Di sisi kebijakan, defisit APBN yang melebar dan rasio utang yang mendekati 40% belum cukup membuat investor lari dari SBN. Permintaan tetap ada karena obligasi pemerintah masih dipandang sebagai jangkar keamanan relatif, terutama ketika ketidakpastian aset risiko meningkat. Namun, ada satu nuansa penting: minat pada SBN saat ini bisa jadi lebih mencerminkan kelangkaan alternatif aman ketimbang keyakinan penuh bahwa risiko fiskal telah hilang.

Jika inflasi pangan bertahan, BI sulit agresif memangkas suku bunga. Jika pertumbuhan melambat, penerimaan fiskal bisa lebih rapuh. Jika yield global kembali naik, SBN Indonesia tidak akan kebal. Jadi, ilusi keamanan bisa bertahan cukup lama — sampai pasar dipaksa menilai ulang kompensasi risikonya.

Isu ini makin relevan bila dikaitkan dengan dana pensiun. Indonesia sedang bergerak menuju tantangan demografi yang akan mengubah arah tabungan jangka panjang dan pola alokasi aset institusional. Rasio pekerja aktif terhadap pensiunan yang memburuk berarti kebutuhan likuiditas dan kehati-hatian akan meningkat. Dalam jangka panjang, ini berpotensi mengubah perilaku investor domestik besar: lebih defensif, lebih fokus pada pendapatan tetap, dan lebih sensitif terhadap mismatch jangka waktu aset-liabilitas. Jika benar demikian, maka pasar ekuitas Indonesia tidak bisa selamanya bergantung pada aliran modal asing untuk menopang valuasi.

5. Narasi pertumbuhan Indonesia tetap ada, tapi pasar harus lebih disiplin membedakan cerita dari realitas

Tiga tema pertumbuhan jangka panjang minggu ini — relokasi manufaktur China+1, pembangunan data center, dan hilirisasi nikel/EV — semuanya tetap relevan. Tetapi ketiganya juga membawa pesan yang sama: Indonesia memang punya peluang, namun konversi peluang menjadi laba tidak otomatis terjadi.

Relokasi manufaktur belum tentu menghasilkan windfall bila birokrasi lambat, logistik mahal, dan penyerapan investasi tidak secepat narasi resmi. Data center bukan tambang emas otomatis bila utilisasi rendah dan biaya energi tinggi. Hilirisasi nikel bukan tiket pasti ke rerating valuasi bila pasar sudah menaruh ekspektasi terlalu tinggi di depan. Dalam bahasa pasar: cerita struktural tetap hidup, tetapi price matters.

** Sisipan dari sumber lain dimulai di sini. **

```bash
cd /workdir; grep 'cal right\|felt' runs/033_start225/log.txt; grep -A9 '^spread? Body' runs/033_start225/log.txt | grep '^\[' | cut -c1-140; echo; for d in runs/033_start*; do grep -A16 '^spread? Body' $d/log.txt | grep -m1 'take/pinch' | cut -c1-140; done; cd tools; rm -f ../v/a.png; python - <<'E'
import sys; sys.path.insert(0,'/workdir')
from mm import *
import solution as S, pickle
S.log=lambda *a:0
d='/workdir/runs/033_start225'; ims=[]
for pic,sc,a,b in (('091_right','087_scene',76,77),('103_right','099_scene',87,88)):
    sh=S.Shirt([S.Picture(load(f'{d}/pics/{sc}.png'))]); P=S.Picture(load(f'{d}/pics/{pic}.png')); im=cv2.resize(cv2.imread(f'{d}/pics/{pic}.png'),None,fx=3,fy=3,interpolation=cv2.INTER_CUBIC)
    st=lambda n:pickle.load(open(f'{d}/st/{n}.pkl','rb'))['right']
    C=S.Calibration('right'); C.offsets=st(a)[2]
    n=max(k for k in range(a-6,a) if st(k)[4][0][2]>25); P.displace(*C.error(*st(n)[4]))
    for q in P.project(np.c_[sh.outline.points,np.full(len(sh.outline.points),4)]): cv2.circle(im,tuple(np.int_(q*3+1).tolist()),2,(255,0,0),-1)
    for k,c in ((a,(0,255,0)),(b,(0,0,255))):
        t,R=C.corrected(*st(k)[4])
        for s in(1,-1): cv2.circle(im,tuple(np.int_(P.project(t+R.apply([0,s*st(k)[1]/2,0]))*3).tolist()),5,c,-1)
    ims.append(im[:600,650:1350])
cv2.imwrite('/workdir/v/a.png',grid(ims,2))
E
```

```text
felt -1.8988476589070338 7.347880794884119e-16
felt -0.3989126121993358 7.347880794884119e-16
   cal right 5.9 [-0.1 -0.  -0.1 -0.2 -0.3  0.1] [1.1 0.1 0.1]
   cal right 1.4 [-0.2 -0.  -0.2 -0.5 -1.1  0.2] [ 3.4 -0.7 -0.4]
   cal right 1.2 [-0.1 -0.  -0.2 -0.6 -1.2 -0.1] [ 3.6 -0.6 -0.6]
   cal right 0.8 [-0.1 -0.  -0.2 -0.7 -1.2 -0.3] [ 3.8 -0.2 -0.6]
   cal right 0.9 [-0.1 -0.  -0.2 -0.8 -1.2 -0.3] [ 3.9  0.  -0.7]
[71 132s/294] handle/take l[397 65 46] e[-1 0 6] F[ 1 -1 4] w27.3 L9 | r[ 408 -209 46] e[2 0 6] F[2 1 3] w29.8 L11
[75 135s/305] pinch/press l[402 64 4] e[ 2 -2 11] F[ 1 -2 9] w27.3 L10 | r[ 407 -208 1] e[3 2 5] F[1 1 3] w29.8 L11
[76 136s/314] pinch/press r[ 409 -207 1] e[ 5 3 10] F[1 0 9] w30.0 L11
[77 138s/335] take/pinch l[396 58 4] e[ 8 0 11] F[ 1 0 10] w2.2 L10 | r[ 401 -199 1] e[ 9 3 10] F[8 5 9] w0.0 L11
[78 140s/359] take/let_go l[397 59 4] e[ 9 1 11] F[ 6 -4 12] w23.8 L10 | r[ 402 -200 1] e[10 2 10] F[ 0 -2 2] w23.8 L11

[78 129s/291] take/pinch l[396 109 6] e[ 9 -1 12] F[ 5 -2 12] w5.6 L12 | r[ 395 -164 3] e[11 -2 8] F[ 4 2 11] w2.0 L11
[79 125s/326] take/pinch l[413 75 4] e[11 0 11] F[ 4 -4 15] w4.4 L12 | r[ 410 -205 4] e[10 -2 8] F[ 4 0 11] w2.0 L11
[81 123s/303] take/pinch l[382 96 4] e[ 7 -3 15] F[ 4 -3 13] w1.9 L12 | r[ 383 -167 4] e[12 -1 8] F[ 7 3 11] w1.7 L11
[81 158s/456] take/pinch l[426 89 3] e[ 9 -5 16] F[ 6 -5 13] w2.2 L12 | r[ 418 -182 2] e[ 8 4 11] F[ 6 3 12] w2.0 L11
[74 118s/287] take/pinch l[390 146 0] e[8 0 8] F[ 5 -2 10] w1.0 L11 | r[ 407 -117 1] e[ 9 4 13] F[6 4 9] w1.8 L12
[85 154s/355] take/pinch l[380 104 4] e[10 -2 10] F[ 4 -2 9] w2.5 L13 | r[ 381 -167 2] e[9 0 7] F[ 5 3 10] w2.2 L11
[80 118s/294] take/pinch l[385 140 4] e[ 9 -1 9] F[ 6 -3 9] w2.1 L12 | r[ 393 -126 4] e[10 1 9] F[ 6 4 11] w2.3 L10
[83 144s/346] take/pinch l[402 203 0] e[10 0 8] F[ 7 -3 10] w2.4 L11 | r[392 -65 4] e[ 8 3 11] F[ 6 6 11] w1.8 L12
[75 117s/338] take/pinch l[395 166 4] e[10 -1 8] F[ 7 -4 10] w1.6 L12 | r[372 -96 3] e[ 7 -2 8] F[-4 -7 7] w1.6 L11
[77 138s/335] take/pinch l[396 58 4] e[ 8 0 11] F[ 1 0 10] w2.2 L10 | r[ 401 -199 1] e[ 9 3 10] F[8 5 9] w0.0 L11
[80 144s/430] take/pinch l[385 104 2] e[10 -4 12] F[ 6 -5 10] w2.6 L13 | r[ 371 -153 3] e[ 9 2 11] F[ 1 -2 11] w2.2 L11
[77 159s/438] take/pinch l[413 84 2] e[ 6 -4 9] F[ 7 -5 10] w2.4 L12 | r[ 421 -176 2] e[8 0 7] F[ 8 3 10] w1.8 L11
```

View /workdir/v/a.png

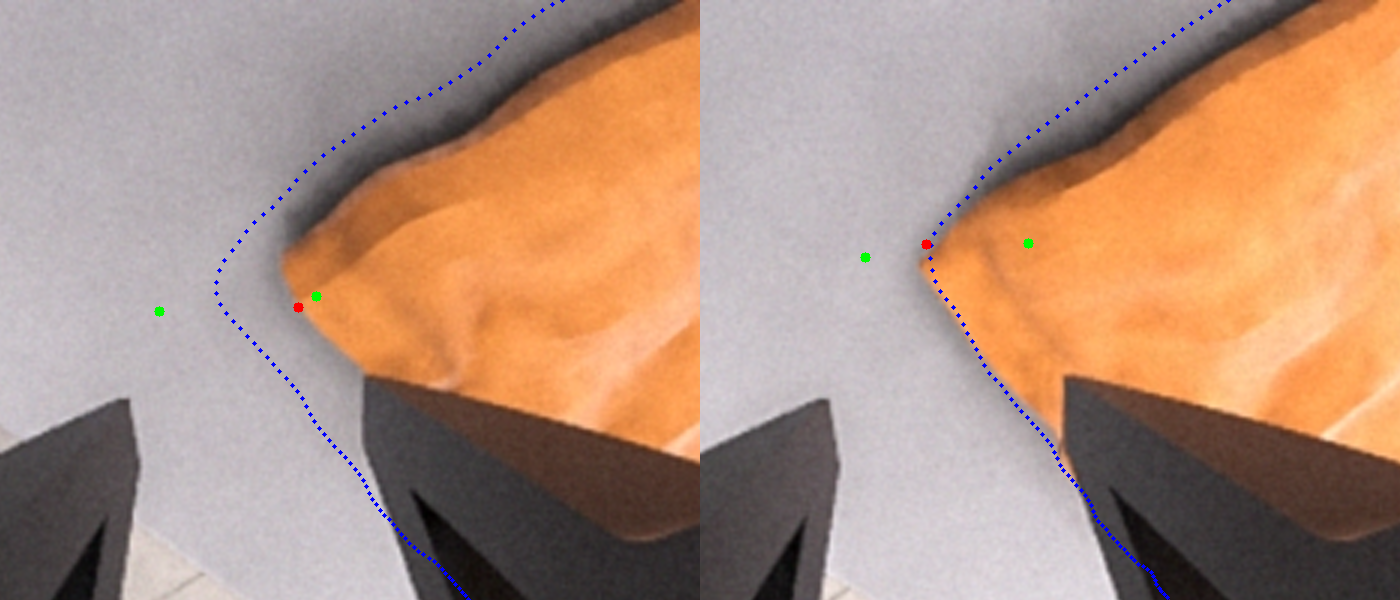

Itulah benang merah pekan ini. Hampir semua sektor sedang dipaksa menjawab pertanyaan yang sama: saat modal mahal dan permintaan tidak merata, siapa yang benar-benar punya fundamental untuk bertahan?

Sentimen Pasar: Apa yang Perlu Dipantau Berikutnya

Untuk jangka pendek, investor perlu memantau empat variabel utama.

Pertama, arah inflasi pangan domestik. Jika tetap tinggi, tekanan pada daya beli dan ekspektasi suku bunga akan bertahan, memperpanjang tekanan pada properti, perbankan, dan saham konsumsi.

Kedua, kualitas reli IHSG. Jika kenaikan indeks terus ditopang oleh segelintir saham komoditas dan arus asing tanpa perbaikan indikator ekonomi riil, risiko koreksi berbasis rotasi akan membesar.

Ketiga, biaya pendanaan dan kualitas kredit. Ini akan menentukan apakah bank digital benar-benar memasuki fase profitabilitas yang sehat atau hanya menikmati jeda sebelum tekanan likuiditas berikutnya, sekaligus menguji ketahanan bank tradisional dan developer properti.

Keempat, disiplin fiskal dan arah yield SBN. Pasar obligasi masih tenang, tetapi kombinasi defisit yang melebar, tekanan inflasi, dan ketidakpastian global bisa cepat mengubah persepsi risiko.

Kesimpulan besarnya sederhana: pasar Indonesia belum kekurangan cerita, tetapi mulai kekurangan toleransi terhadap model bisnis yang lemah. Dalam rezim suku bunga tinggi seperti sekarang, reli bisa tetap berlanjut — namun hanya untuk aset yang mampu membuktikan arus kas, neraca sehat, dan katalis yang nyata. Sisanya berisiko tertinggal, bahkan ketika headline pasar terlihat gemilang.